Ciao Giuseppe, come è nata in te la passione per il teatro?

La passione per il teatro nasce sin da piccino. Avevo appena 9 anni quando quasi per caso mi ritrovai in scena… E’ stato un innamorarsi sempre più di quest’arte che pian piano è entrata nella mia vita, diventandone punto fondamentale… Adesso non riesco più ad immaginare la mia vita senza teatro.

Seppur giovanissimo hai interpretato già moltissimi personaggi, ce n’è uno che hai sentito più tuo e perché?

E’ vero, nonostante i miei 20 anni ho interpretato ruoli più o meno importanti… Se c’è un ruolo a cui sono particolarmente legato è quello di “Luca Malavoglia”, che mi ha dato la possibilità di scavare dentro me, dentro la mia anima, con la possibilità di crescere come uomo ancora prima di crescere come attore. Devo molto a questo ruolo e al regista Ferro, che mi è stato vicino in questo percorso. Un’emozione, quella di vestire questi panni, che mi ha segnato per la vita…

A parte ad avere lavorato con grandi professionisti in importanti tournée, hai anche portato in scena un monologo tutto tuo: “Un fatto umano”.

Essendo siciliano, sono cresciuto con la consapevolezza che in questa terra fare qualsiasi cosa è doppiamente difficile… La Mafia, che tutt’ora è present,e non ci ha mai dato la possibilità di respirare. La Mafia si combatte parlandone, studiando e trasmettendo… e allora, perché non mettere in scena uno spettacolo di denuncia? Uno spettacolo dove poter comunicare alla mia generazione la voglia di voltare pagina, la voglia di rivalsa, seguendo l’esempio di Falcone, Borsellino, Impastato e tutti gli altri? Così nasce nel novembre del 2018 nasce “UN FATTO UMANO”…

Oggi il teatro vive un momento in qualche modo di crisi. Molti attori vengono dalla televisione, vengono utlizzati microfoni in scena e la qualità è calata. Cosa ne pensi di questo?

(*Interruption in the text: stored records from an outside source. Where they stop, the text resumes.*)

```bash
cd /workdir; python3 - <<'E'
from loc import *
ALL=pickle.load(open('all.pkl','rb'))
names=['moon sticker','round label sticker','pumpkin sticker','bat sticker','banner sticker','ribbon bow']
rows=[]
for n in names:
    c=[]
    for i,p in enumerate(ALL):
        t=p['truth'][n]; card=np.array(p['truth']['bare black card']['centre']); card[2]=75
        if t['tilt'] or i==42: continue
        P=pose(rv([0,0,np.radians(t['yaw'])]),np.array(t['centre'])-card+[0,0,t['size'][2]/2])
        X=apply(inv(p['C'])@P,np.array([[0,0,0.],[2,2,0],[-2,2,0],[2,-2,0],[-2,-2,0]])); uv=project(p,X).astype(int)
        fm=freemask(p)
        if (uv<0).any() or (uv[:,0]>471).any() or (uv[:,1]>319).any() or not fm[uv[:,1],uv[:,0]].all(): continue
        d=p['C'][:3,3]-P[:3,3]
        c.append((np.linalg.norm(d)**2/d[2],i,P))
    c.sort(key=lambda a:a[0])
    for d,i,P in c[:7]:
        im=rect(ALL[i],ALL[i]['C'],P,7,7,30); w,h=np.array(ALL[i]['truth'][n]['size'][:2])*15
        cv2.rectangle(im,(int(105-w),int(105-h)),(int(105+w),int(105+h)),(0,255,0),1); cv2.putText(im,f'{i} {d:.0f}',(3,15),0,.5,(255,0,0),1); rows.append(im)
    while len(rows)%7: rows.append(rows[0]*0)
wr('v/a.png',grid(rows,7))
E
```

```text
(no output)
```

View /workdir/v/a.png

Penso che il teatro, ultimamente, a causa della crisi economico/sociale, abbia subito profondi cambiamenti. Penso che adesso tutto sia dettato dalla severa legge del marketing, dove va avanti il personaggio del momento, la star del web di turno, semplicemente perché si pensa che la gente abbia bisogno di questo, tralasciando la qualità del prodotto… Eppure quei periodi dove l’Italia era patria del vero teatro non sono così lontani ..

Cosa consiglieresti a chi si vuole avvicinare a questo mondo?

A tutti coloro che vogliono intraprendere questa strada dico di non perdere mai il coraggio di andare avanti, continuare a qualunque costo, prefissarsi un obiettivo, STUDIARE e raggiungerlo.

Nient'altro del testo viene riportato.